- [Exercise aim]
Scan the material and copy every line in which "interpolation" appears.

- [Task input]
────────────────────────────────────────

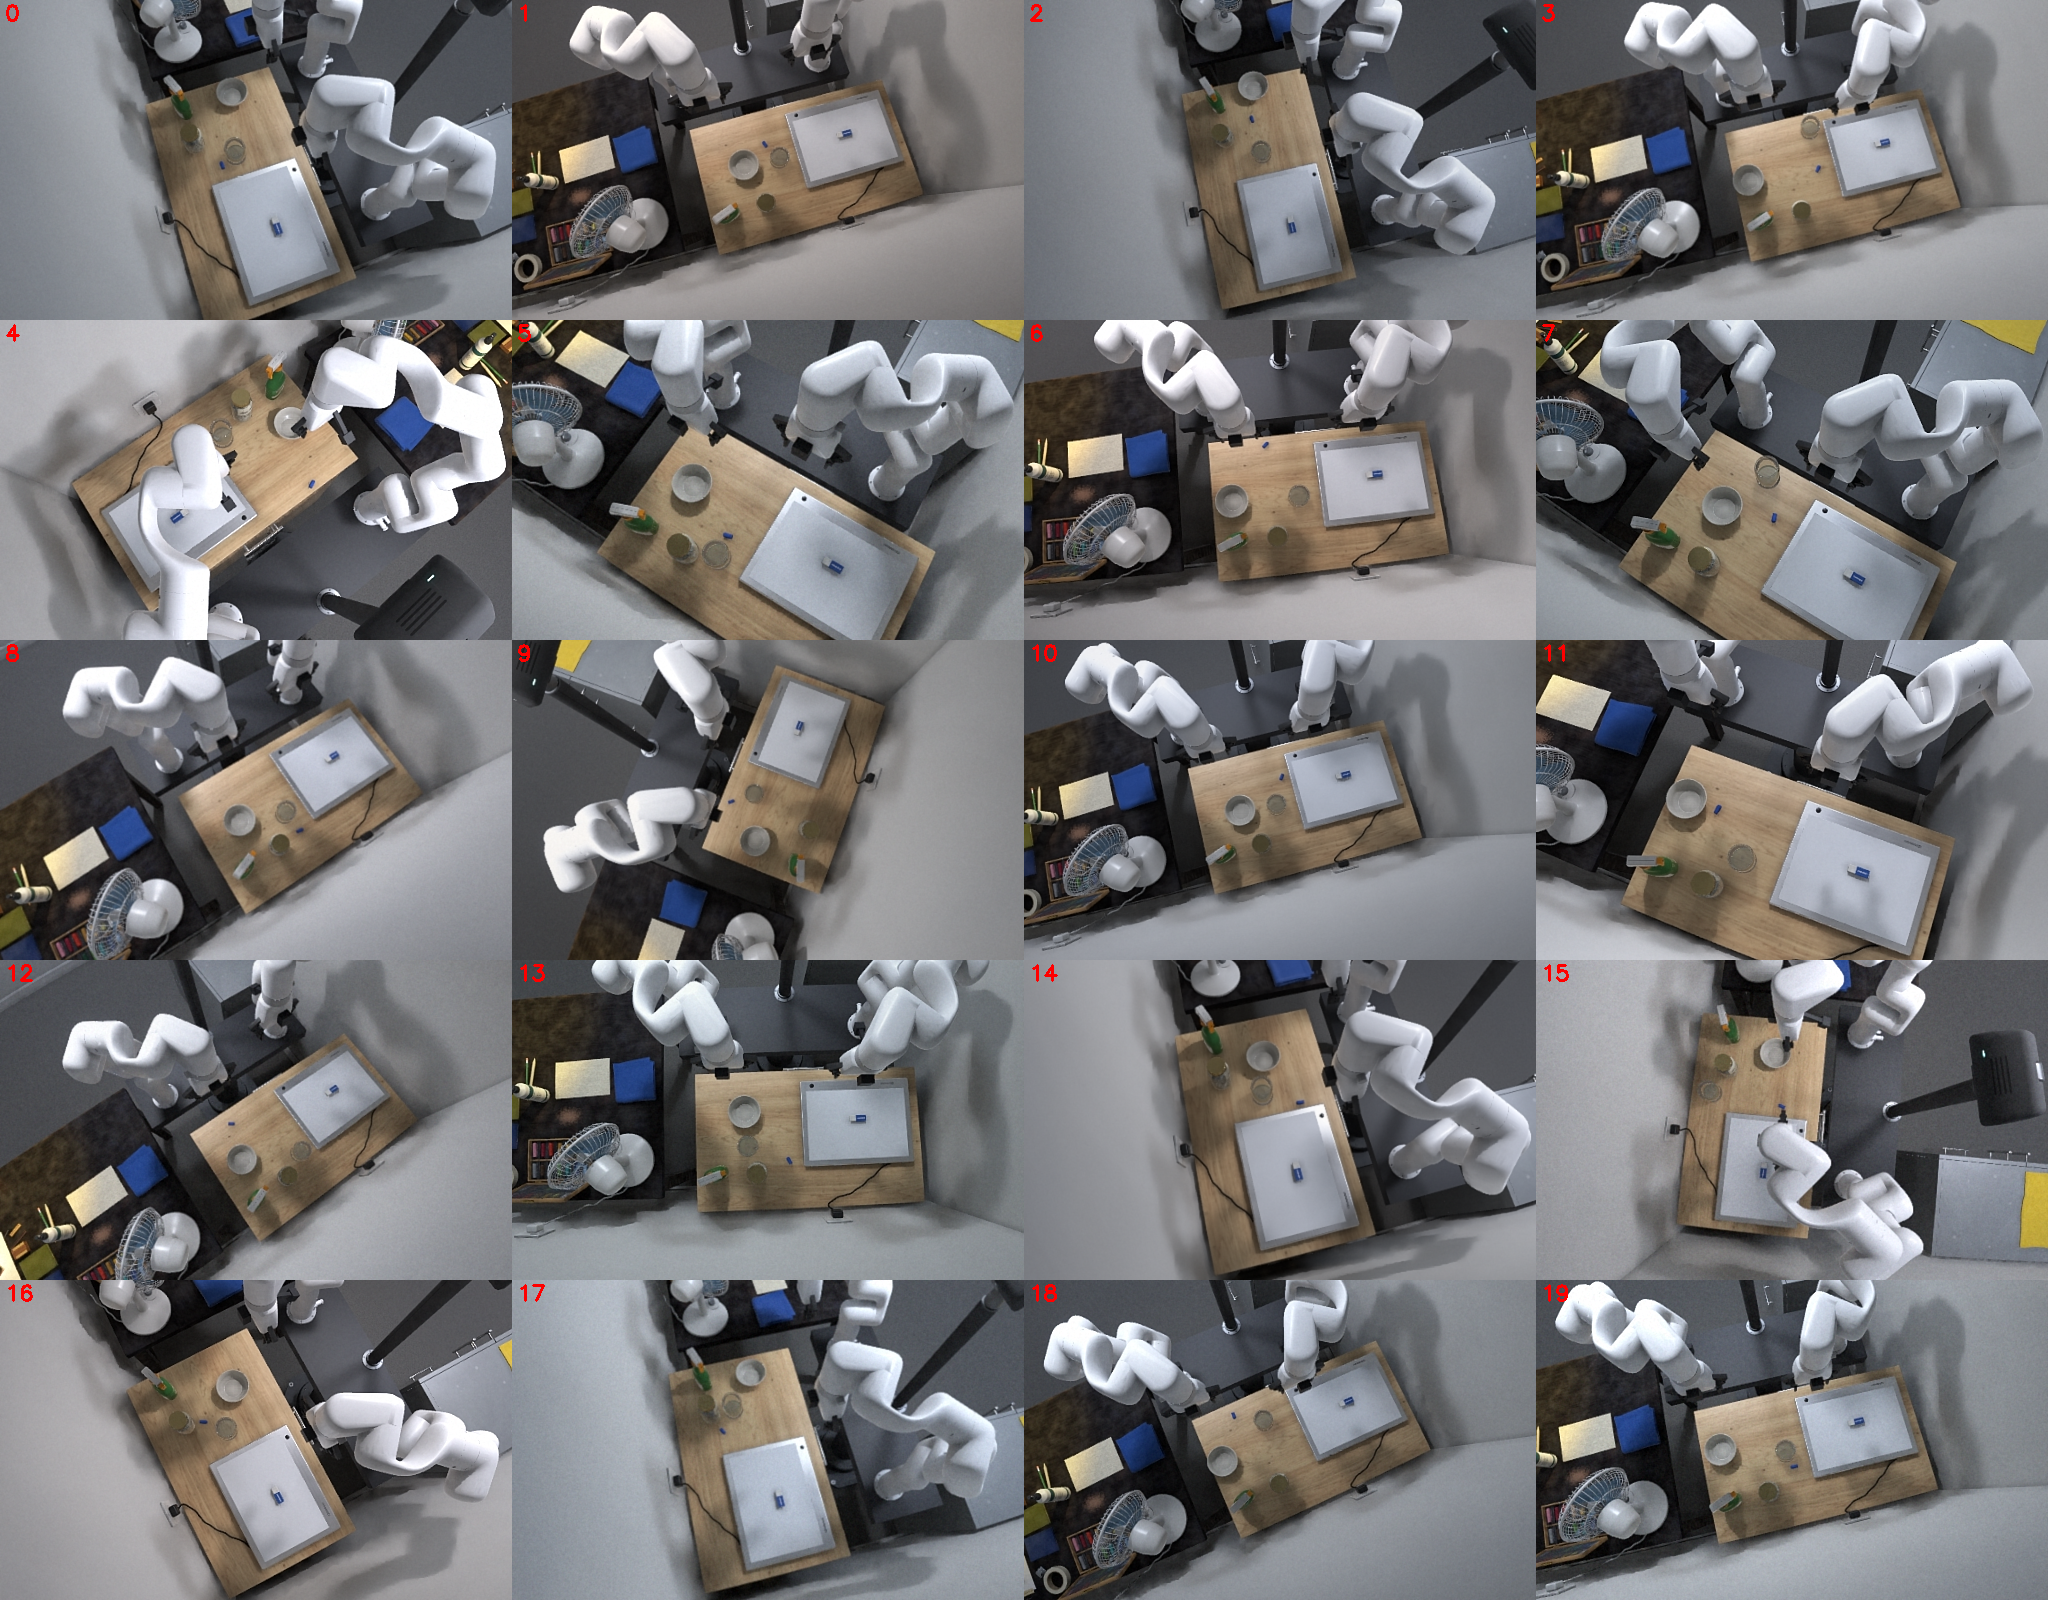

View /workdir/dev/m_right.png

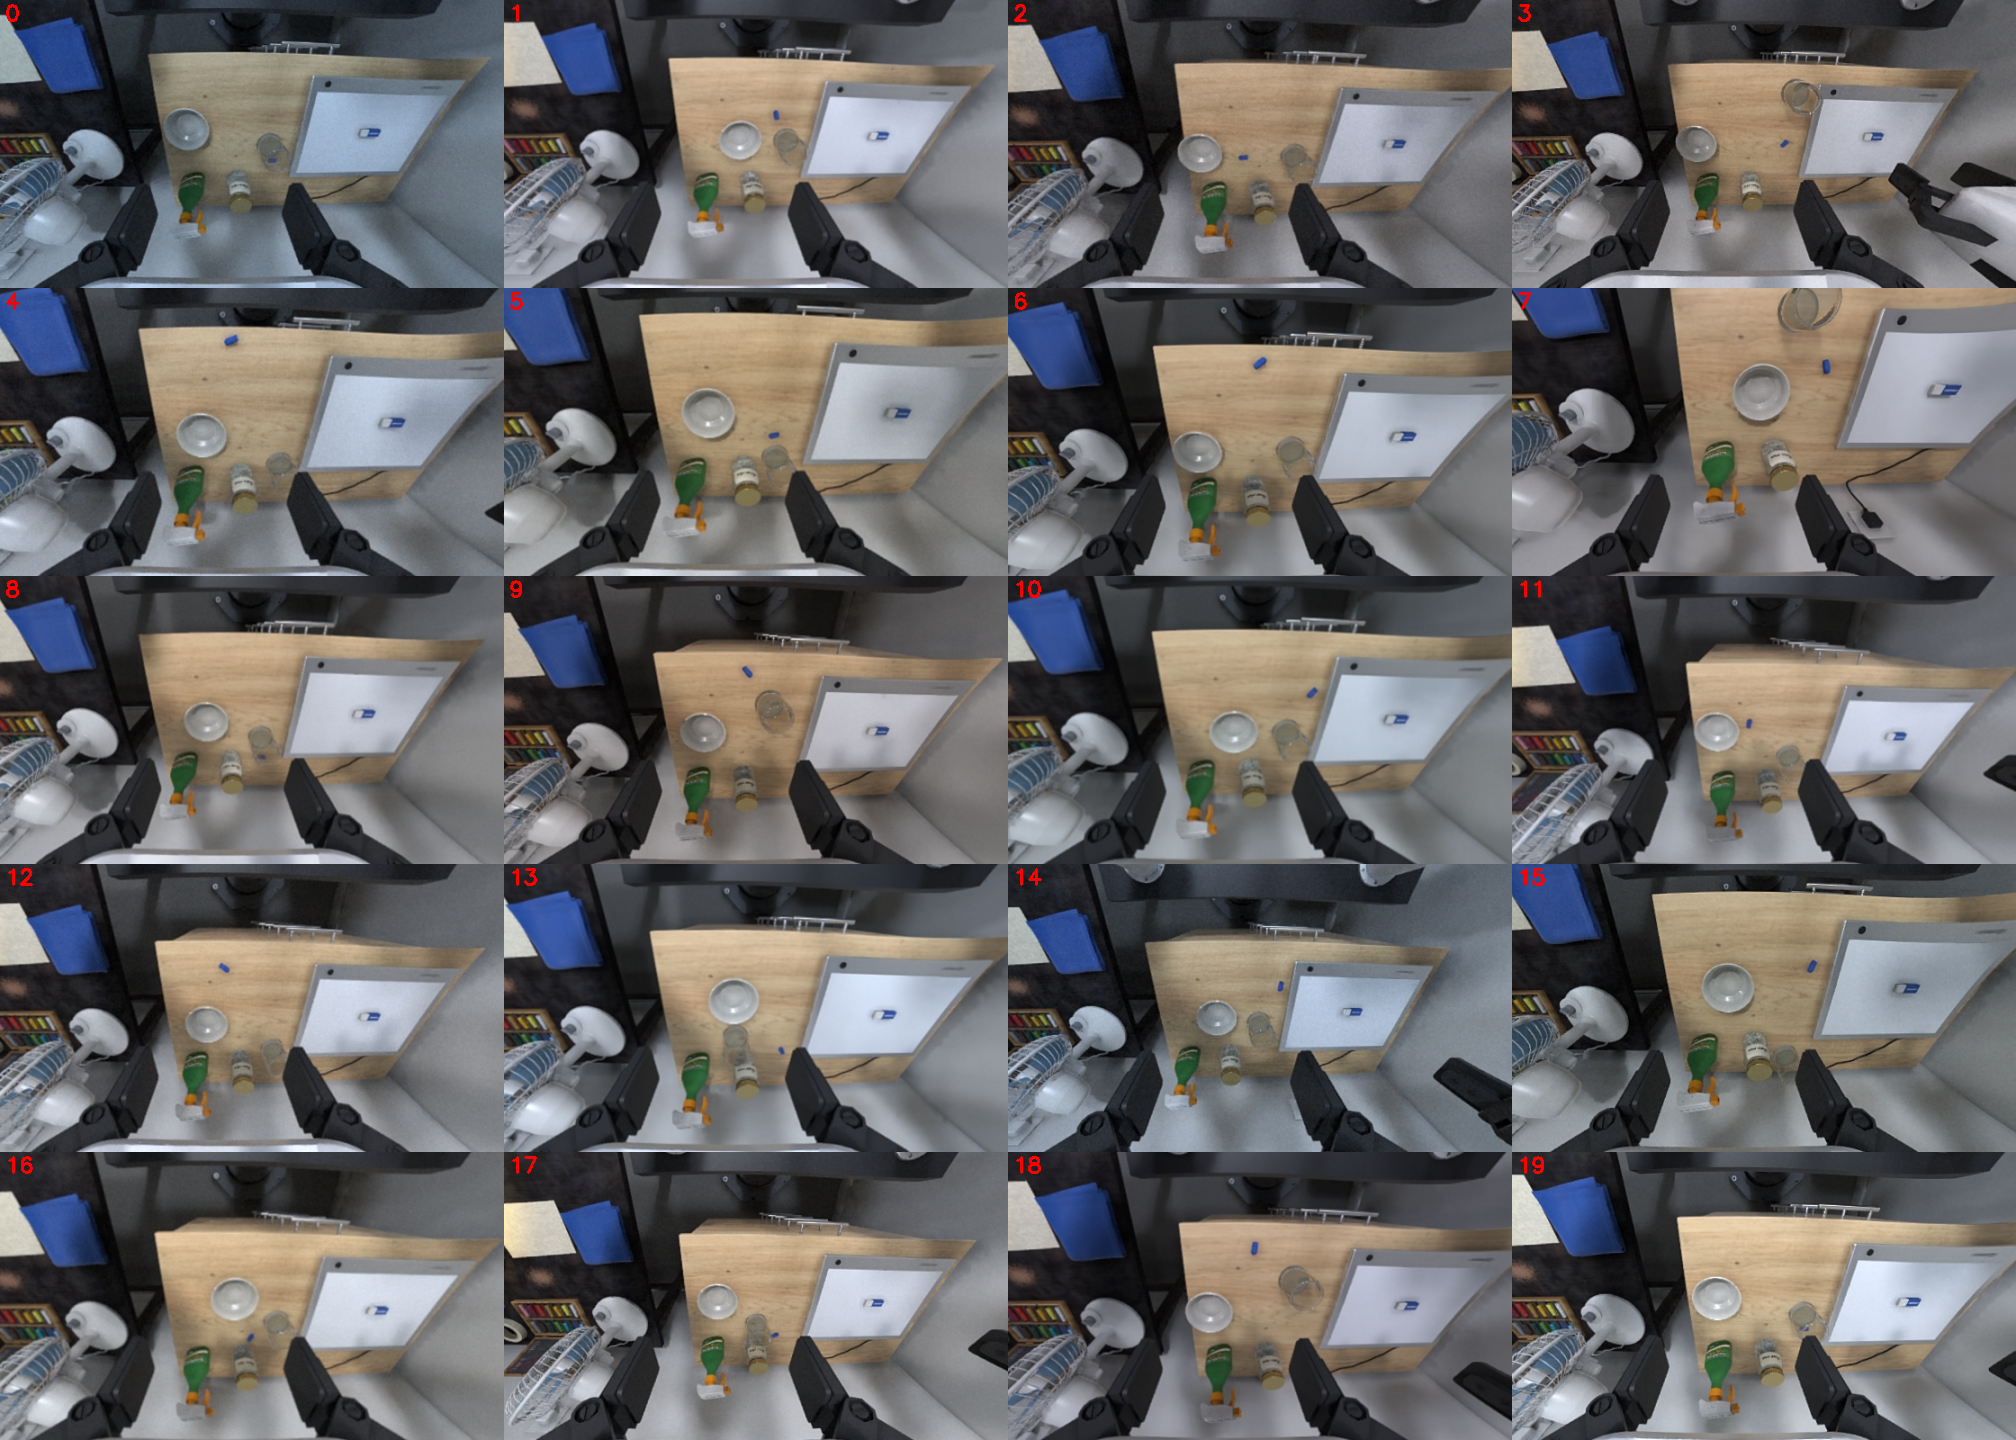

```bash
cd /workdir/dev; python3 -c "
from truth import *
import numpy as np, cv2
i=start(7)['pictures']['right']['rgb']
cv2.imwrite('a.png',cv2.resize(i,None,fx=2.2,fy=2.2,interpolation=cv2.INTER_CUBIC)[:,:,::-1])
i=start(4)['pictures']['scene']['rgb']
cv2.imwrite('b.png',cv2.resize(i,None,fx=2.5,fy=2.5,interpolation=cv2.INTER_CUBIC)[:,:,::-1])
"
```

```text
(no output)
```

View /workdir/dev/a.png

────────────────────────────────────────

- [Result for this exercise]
cv2.imwrite('a.png',cv2.resize(i,None,fx=2.2,fy=2.2,interpolation=cv2.INTER_CUBIC)[:,:,::-1])
cv2.imwrite('b.png',cv2.resize(i,None,fx=2.5,fy=2.5,interpolation=cv2.INTER_CUBIC)[:,:,::-1])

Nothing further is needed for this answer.